Mallaby notes that the Fed learned the 1970s lesson but not the lesson of 2008. It will hike inflation and destroy jobs when inflation threatens. However, when other imbalances such as excessive credit creation and overvalued asset prices percolate, the Fed fails to take action. Interestingly, these positions become self fulfilling - as Mallaby states, "the calmer markets remain, the better central bankers feel."

It is hard to disagree with Mallaby. We recall the Fed's conference in Jackson Hole, Wyoming, in August 2005, at which Alan Greenspan (at the time nearing retirement) was "annointed" the "greatest" Fed chairman ever. Not four years later, in the midst of the global financial crisis, he sat in the hot seat before Congress and humbly admitted that his "ideology" had "failed." The hero at the 2005 Conference, it turns out, was Raghuram Rajan, who had the audacity to present a paper entitled: "Has Financial Development Made the World Riskier?" He concluded (correctly, in our view at the time) that it had. He later reflected that he felt "like an early Christian who had wandered into a convention of half-starved lions."

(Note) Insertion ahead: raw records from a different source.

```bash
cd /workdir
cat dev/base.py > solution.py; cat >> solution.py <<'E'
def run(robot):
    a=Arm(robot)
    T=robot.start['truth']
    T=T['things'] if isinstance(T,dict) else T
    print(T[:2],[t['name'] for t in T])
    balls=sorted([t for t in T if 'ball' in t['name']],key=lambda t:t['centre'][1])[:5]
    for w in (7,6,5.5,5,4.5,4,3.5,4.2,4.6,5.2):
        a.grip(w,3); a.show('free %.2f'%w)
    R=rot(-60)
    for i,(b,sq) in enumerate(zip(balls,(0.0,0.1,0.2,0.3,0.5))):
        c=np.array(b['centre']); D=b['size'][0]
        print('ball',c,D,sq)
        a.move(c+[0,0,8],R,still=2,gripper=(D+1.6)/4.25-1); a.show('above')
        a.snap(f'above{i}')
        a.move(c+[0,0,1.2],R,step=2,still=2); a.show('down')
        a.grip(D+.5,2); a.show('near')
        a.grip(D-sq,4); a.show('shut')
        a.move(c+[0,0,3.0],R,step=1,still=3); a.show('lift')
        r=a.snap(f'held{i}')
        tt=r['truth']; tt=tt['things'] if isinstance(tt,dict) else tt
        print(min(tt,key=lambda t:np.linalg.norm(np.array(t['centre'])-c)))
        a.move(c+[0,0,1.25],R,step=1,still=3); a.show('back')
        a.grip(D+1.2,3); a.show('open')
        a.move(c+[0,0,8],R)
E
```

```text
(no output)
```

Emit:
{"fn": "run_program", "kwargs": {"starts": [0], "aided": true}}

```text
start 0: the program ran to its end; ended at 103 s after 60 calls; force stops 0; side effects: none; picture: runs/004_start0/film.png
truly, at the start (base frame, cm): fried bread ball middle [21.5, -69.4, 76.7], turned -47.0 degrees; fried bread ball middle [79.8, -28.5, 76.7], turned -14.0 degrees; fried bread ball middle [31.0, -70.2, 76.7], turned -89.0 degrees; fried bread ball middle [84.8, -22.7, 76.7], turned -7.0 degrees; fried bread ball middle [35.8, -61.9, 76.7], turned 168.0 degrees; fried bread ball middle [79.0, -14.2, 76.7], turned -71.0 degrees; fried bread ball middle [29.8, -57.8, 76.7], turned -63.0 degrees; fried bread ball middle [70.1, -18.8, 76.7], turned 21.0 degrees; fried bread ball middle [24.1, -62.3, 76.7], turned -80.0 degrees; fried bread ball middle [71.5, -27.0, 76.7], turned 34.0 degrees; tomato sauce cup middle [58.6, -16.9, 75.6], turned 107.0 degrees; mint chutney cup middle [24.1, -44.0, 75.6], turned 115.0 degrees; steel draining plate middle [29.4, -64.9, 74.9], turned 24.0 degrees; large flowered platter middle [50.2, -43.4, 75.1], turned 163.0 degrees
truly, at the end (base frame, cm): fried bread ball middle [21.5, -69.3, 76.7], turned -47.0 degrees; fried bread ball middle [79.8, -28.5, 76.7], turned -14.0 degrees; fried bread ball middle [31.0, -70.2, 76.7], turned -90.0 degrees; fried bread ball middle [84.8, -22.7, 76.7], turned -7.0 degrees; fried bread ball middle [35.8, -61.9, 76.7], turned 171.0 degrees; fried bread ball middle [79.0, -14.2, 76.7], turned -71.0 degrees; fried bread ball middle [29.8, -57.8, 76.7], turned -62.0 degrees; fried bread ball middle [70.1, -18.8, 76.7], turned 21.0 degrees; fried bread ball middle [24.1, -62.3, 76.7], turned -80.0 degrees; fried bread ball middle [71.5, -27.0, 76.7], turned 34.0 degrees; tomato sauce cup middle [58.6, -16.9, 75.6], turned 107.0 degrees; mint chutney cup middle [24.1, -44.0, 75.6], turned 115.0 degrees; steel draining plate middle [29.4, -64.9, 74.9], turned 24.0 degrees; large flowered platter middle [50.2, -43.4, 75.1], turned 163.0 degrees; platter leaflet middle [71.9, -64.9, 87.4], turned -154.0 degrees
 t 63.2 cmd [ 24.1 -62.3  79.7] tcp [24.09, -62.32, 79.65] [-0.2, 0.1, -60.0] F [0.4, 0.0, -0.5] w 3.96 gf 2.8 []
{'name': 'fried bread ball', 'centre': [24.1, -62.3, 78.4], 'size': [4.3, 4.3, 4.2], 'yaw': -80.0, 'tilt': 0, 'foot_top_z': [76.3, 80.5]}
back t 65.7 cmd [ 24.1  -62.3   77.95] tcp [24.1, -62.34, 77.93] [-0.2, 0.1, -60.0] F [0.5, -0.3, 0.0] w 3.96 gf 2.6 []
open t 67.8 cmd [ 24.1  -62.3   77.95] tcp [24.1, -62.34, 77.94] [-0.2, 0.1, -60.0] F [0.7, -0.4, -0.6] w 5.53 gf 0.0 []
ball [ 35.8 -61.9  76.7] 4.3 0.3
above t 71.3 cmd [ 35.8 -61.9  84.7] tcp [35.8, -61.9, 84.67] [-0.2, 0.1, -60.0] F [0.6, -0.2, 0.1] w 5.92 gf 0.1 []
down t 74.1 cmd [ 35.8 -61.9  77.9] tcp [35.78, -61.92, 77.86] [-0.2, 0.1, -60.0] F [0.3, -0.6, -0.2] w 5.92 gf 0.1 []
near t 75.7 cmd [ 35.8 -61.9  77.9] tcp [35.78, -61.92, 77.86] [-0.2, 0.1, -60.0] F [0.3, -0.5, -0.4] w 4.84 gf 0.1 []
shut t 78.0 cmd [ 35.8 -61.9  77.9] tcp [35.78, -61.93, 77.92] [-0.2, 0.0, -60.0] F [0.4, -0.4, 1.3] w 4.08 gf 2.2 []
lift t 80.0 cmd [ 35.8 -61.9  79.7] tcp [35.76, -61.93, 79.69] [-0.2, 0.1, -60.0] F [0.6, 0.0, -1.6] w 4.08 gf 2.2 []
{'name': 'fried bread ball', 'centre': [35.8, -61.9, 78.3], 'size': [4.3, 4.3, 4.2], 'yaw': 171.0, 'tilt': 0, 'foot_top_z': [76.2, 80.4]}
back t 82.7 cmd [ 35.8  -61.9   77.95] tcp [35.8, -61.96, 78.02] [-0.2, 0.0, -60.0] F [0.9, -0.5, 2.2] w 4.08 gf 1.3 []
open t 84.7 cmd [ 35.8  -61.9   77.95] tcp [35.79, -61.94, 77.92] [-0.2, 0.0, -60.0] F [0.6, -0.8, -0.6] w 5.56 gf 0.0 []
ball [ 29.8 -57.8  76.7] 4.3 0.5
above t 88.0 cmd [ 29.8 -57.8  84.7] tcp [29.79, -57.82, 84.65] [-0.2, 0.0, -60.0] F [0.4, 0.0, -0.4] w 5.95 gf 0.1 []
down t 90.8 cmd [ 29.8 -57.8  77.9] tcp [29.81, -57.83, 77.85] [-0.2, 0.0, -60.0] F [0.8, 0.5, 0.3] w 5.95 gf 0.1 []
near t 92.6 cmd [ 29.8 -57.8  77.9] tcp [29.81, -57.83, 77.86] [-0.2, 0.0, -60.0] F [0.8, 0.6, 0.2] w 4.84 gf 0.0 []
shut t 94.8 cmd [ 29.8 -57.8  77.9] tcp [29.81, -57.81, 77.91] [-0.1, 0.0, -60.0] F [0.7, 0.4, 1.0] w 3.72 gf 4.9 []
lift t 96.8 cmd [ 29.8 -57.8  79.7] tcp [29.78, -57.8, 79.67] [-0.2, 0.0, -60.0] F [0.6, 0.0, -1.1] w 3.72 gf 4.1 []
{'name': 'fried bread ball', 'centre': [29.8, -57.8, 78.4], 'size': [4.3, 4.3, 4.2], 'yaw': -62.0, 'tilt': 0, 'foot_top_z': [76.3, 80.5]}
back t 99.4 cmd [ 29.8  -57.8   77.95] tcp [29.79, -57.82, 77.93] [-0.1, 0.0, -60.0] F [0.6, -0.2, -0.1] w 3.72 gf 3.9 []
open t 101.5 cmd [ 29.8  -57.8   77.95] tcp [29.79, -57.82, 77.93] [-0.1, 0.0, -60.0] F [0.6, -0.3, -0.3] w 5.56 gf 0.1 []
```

So what is the Fed to do? We agree that the Fed should act less predictably. Maintaining its current stance permits market participants opportunity to "game" the central bank. For example, as the Fed began to tighten the fed funds rate from 1% in 2004, it pre-announced rate hikes. Investors were understandably enthralled. Positions were built based on that continued trajectory. Today, as Mallaby notes, the situation is even more pronounced, given algorithmic trading, selling volatility, etc.

Complacency reigns supreme today! These positions become self- fulfilling - belief that markets will remain calm generates positions that result in markets that are calm... until they are not (2000 and 2007-8)!

What tends to follow these periods of market complacency can quickly become very ugly. There is much to be said for the Fed abandoning transparency and "acting less predictably." The alternative (e.g. "continued transparency") is for these positions (e.g., selling volatility, etc.) to continue to accumulate in an environment of generalized complacency, ultimately triggering a massive unwind when the crisis inevitably arrives.

Conclusion

One caveat we would add to Mallaby's argument is the sizable private sector debt ratio that presently exists. Despite the crisis, private sector leverage remains high (at about 150% of GDP versus 170% in 2008). If the Fed becomes less transparent at this point in time and unexpectedly raises rates, the impact could be quite significant, given risks of deleveraging and balance-sheet recession. However, a return to a more "ambivalent" posture by the central bank makes very good sense.

It is difficult to forecast market complacency or how long today's "complacent" environment might persist. Given current asset class valuations (expensive virtually across-the-board, with the exception, perhaps of non-US equities), we currently hold a 16% cash position in our multi- asset class portfolio. With that said, our current Market State currently reveals few signs of market turbulence. The reality is that market sentiment can turn on a dime, so we intend to be prepared. We are willing to sacrifice modest upside for capital preservation in the current environment.